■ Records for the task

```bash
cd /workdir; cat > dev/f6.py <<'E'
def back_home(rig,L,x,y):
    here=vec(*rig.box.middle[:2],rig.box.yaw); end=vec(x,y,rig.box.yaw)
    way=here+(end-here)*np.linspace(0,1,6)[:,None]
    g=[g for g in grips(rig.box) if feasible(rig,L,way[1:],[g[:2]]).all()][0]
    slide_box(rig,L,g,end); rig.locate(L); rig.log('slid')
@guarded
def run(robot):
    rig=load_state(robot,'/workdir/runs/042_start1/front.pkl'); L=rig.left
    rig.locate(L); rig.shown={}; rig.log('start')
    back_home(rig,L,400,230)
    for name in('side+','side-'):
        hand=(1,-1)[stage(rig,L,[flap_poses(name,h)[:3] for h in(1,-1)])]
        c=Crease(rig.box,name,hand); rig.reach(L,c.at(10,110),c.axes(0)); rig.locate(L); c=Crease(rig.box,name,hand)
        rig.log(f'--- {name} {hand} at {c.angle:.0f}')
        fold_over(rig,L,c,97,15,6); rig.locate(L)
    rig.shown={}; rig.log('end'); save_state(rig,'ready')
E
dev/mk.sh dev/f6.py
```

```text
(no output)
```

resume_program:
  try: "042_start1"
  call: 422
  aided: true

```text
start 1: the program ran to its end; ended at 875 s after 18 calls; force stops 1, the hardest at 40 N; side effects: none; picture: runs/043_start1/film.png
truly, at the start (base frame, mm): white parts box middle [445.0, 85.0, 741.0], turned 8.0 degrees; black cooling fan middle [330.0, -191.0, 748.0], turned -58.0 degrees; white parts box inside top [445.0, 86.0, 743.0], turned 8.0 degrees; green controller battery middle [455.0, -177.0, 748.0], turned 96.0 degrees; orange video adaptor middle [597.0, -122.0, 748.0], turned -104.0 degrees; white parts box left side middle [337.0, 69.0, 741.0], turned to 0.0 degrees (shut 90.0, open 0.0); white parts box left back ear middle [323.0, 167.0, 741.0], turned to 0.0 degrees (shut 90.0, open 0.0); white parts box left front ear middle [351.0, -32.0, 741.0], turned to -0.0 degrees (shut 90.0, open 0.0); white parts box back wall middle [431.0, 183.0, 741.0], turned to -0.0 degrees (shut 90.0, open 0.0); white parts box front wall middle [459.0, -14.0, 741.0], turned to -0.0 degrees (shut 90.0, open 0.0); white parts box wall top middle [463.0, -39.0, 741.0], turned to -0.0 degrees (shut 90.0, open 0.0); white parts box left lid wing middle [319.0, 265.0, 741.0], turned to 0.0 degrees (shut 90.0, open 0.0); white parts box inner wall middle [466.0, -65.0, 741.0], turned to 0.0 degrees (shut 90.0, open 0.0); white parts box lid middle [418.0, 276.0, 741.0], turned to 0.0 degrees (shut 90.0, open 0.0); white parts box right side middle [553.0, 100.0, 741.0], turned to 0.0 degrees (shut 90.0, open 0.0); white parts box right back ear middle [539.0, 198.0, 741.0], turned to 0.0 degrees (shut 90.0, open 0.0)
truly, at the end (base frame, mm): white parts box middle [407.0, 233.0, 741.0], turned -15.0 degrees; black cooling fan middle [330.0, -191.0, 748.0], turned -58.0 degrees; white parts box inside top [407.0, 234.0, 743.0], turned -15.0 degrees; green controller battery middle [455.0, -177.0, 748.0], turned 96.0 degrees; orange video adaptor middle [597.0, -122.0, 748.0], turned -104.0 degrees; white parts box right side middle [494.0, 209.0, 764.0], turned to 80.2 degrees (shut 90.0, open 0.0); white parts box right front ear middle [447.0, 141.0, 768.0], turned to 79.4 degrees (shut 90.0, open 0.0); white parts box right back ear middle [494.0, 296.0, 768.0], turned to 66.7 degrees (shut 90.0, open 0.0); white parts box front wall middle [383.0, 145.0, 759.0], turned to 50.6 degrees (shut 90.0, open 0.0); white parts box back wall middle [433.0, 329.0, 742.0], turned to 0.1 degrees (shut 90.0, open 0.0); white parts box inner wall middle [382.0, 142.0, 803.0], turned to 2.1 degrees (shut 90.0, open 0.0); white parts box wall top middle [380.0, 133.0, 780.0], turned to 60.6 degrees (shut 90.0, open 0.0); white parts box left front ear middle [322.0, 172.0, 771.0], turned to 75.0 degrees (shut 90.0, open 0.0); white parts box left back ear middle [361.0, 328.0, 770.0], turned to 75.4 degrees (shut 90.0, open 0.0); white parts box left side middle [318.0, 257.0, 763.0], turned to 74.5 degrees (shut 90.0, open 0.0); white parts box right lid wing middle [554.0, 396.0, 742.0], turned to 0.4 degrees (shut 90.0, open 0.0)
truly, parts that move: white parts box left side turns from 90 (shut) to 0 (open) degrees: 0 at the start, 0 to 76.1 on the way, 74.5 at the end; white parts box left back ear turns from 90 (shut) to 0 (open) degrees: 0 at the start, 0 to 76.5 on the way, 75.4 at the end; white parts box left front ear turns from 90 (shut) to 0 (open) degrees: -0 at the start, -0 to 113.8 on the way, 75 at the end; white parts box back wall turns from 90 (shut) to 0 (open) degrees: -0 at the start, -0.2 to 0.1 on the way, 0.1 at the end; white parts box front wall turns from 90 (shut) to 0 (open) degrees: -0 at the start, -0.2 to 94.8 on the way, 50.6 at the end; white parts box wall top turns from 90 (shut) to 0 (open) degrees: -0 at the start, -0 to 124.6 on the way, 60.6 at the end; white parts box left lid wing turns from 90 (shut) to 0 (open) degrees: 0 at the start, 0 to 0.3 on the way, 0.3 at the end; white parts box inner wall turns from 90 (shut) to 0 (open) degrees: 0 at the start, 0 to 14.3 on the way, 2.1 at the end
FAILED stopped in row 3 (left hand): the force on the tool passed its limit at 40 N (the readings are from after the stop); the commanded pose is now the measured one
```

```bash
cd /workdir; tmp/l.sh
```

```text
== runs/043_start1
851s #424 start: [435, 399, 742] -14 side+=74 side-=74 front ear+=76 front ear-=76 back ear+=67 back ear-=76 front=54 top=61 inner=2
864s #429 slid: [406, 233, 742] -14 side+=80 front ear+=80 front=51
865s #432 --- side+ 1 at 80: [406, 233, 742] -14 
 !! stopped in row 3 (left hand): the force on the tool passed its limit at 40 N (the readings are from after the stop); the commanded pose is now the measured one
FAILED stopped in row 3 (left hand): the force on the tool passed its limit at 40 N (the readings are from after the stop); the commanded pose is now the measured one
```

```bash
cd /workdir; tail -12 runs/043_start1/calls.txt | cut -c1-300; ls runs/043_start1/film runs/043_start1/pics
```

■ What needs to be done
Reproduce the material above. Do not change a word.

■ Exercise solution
```bash
cd /workdir; cat > dev/f6.py <<'E'
def back_home(rig,L,x,y):
    here=vec(*rig.box.middle[:2],rig.box.yaw); end=vec(x,y,rig.box.yaw)
    way=here+(end-here)*np.linspace(0,1,6)[:,None]
    g=[g for g in grips(rig.box) if feasible(rig,L,way[1:],[g[:2]]).all()][0]
    slide_box(rig,L,g,end); rig.locate(L); rig.log('slid')
@guarded
def run(robot):
    rig=load_state(robot,'/workdir/runs/042_start1/front.pkl'); L=rig.left
    rig.locate(L); rig.shown={}; rig.log('start')
    back_home(rig,L,400,230)
    for name in('side+','side-'):
        hand=(1,-1)[stage(rig,L,[flap_poses(name,h)[:3] for h in(1,-1)])]
        c=Crease(rig.box,name,hand); rig.reach(L,c.at(10,110),c.axes(0)); rig.locate(L); c=Crease(rig.box,name,hand)
        rig.log(f'--- {name} {hand} at {c.angle:.0f}')
        fold_over(rig,L,c,97,15,6); rig.locate(L)
    rig.shown={}; rig.log('end'); save_state(rig,'ready')
E
dev/mk.sh dev/f6.py
```

```text
(no output)
```

resume_program:
  try: "042_start1"
  call: 422
  aided: true

```text
start 1: the program ran to its end; ended at 875 s after 18 calls; force stops 1, the hardest at 40 N; side effects: none; picture: runs/043_start1/film.png
truly, at the start (base frame, mm): white parts box middle [445.0, 85.0, 741.0], turned 8.0 degrees; black cooling fan middle [330.0, -191.0, 748.0], turned -58.0 degrees; white parts box inside top [445.0, 86.0, 743.0], turned 8.0 degrees; green controller battery middle [455.0, -177.0, 748.0], turned 96.0 degrees; orange video adaptor middle [597.0, -122.0, 748.0], turned -104.0 degrees; white parts box left side middle [337.0, 69.0, 741.0], turned to 0.0 degrees (shut 90.0, open 0.0); white parts box left back ear middle [323.0, 167.0, 741.0], turned to 0.0 degrees (shut 90.0, open 0.0); white parts box left front ear middle [351.0, -32.0, 741.0], turned to -0.0 degrees (shut 90.0, open 0.0); white parts box back wall middle [431.0, 183.0, 741.0], turned to -0.0 degrees (shut 90.0, open 0.0); white parts box front wall middle [459.0, -14.0, 741.0], turned to -0.0 degrees (shut 90.0, open 0.0); white parts box wall top middle [463.0, -39.0, 741.0], turned to -0.0 degrees (shut 90.0, open 0.0); white parts box left lid wing middle [319.0, 265.0, 741.0], turned to 0.0 degrees (shut 90.0, open 0.0); white parts box inner wall middle [466.0, -65.0, 741.0], turned to 0.0 degrees (shut 90.0, open 0.0); white parts box lid middle [418.0, 276.0, 741.0], turned to 0.0 degrees (shut 90.0, open 0.0); white parts box right side middle [553.0, 100.0, 741.0], turned to 0.0 degrees (shut 90.0, open 0.0); white parts box right back ear middle [539.0, 198.0, 741.0], turned to 0.0 degrees (shut 90.0, open 0.0)
truly, at the end (base frame, mm): white parts box middle [407.0, 233.0, 741.0], turned -15.0 degrees; black cooling fan middle [330.0, -191.0, 748.0], turned -58.0 degrees; white parts box inside top [407.0, 234.0, 743.0], turned -15.0 degrees; green controller battery middle [455.0, -177.0, 748.0], turned 96.0 degrees; orange video adaptor middle [597.0, -122.0, 748.0], turned -104.0 degrees; white parts box right side middle [494.0, 209.0, 764.0], turned to 80.2 degrees (shut 90.0, open 0.0); white parts box right front ear middle [447.0, 141.0, 768.0], turned to 79.4 degrees (shut 90.0, open 0.0); white parts box right back ear middle [494.0, 296.0, 768.0], turned to 66.7 degrees (shut 90.0, open 0.0); white parts box front wall middle [383.0, 145.0, 759.0], turned to 50.6 degrees (shut 90.0, open 0.0); white parts box back wall middle [433.0, 329.0, 742.0], turned to 0.1 degrees (shut 90.0, open 0.0); white parts box inner wall middle [382.0, 142.0, 803.0], turned to 2.1 degrees (shut 90.0, open 0.0); white parts box wall top middle [380.0, 133.0, 780.0], turned to 60.6 degrees (shut 90.0, open 0.0); white parts box left front ear middle [322.0, 172.0, 771.0], turned to 75.0 degrees (shut 90.0, open 0.0); white parts box left back ear middle [361.0, 328.0, 770.0], turned to 75.4 degrees (shut 90.0, open 0.0); white parts box left side middle [318.0, 257.0, 763.0], turned to 74.5 degrees (shut 90.0, open 0.0); white parts box right lid wing middle [554.0, 396.0, 742.0], turned to 0.4 degrees (shut 90.0, open 0.0)
truly, parts that move: white parts box left side turns from 90 (shut) to 0 (open) degrees: 0 at the start, 0 to 76.1 on the way, 74.5 at the end; white parts box left back ear turns from 90 (shut) to 0 (open) degrees: 0 at the start, 0 to 76.5 on the way, 75.4 at the end; white parts box left front ear turns from 90 (shut) to 0 (open) degrees: -0 at the start, -0 to 113.8 on the way, 75 at the end; white parts box back wall turns from 90 (shut) to 0 (open) degrees: -0 at the start, -0.2 to 0.1 on the way, 0.1 at the end; white parts box front wall turns from 90 (shut) to 0 (open) degrees: -0 at the start, -0.2 to 94.8 on the way, 50.6 at the end; white parts box wall top turns from 90 (shut) to 0 (open) degrees: -0 at the start, -0 to 124.6 on the way, 60.6 at the end; white parts box left lid wing turns from 90 (shut) to 0 (open) degrees: 0 at the start, 0 to 0.3 on the way, 0.3 at the end; white parts box inner wall turns from 90 (shut) to 0 (open) degrees: 0 at the start, 0 to 14.3 on the way, 2.1 at the end
FAILED stopped in row 3 (left hand): the force on the tool passed its limit at 40 N (the readings are from after the stop); the commanded pose is now the measured one
```

```bash
cd /workdir; tmp/l.sh
```

```text
== runs/043_start1
851s #424 start: [435, 399, 742] -14 side+=74 side-=74 front ear+=76 front ear-=76 back ear+=67 back ear-=76 front=54 top=61 inner=2
864s #429 slid: [406, 233, 742] -14 side+=80 front ear+=80 front=51
865s #432 --- side+ 1 at 80: [406, 233, 742] -14 
 !! stopped in row 3 (left hand): the force on the tool passed its limit at 40 N (the readings are from after the stop); the commanded pose is now the measured one
FAILED stopped in row 3 (left hand): the force on the tool passed its limit at 40 N (the readings are from after the stop); the commanded pose is now the measured one
```

```bash
cd /workdir; tail -12 runs/043_start1/calls.txt | cut -c1-300; ls runs/043_start1/film runs/043_start1/pics
```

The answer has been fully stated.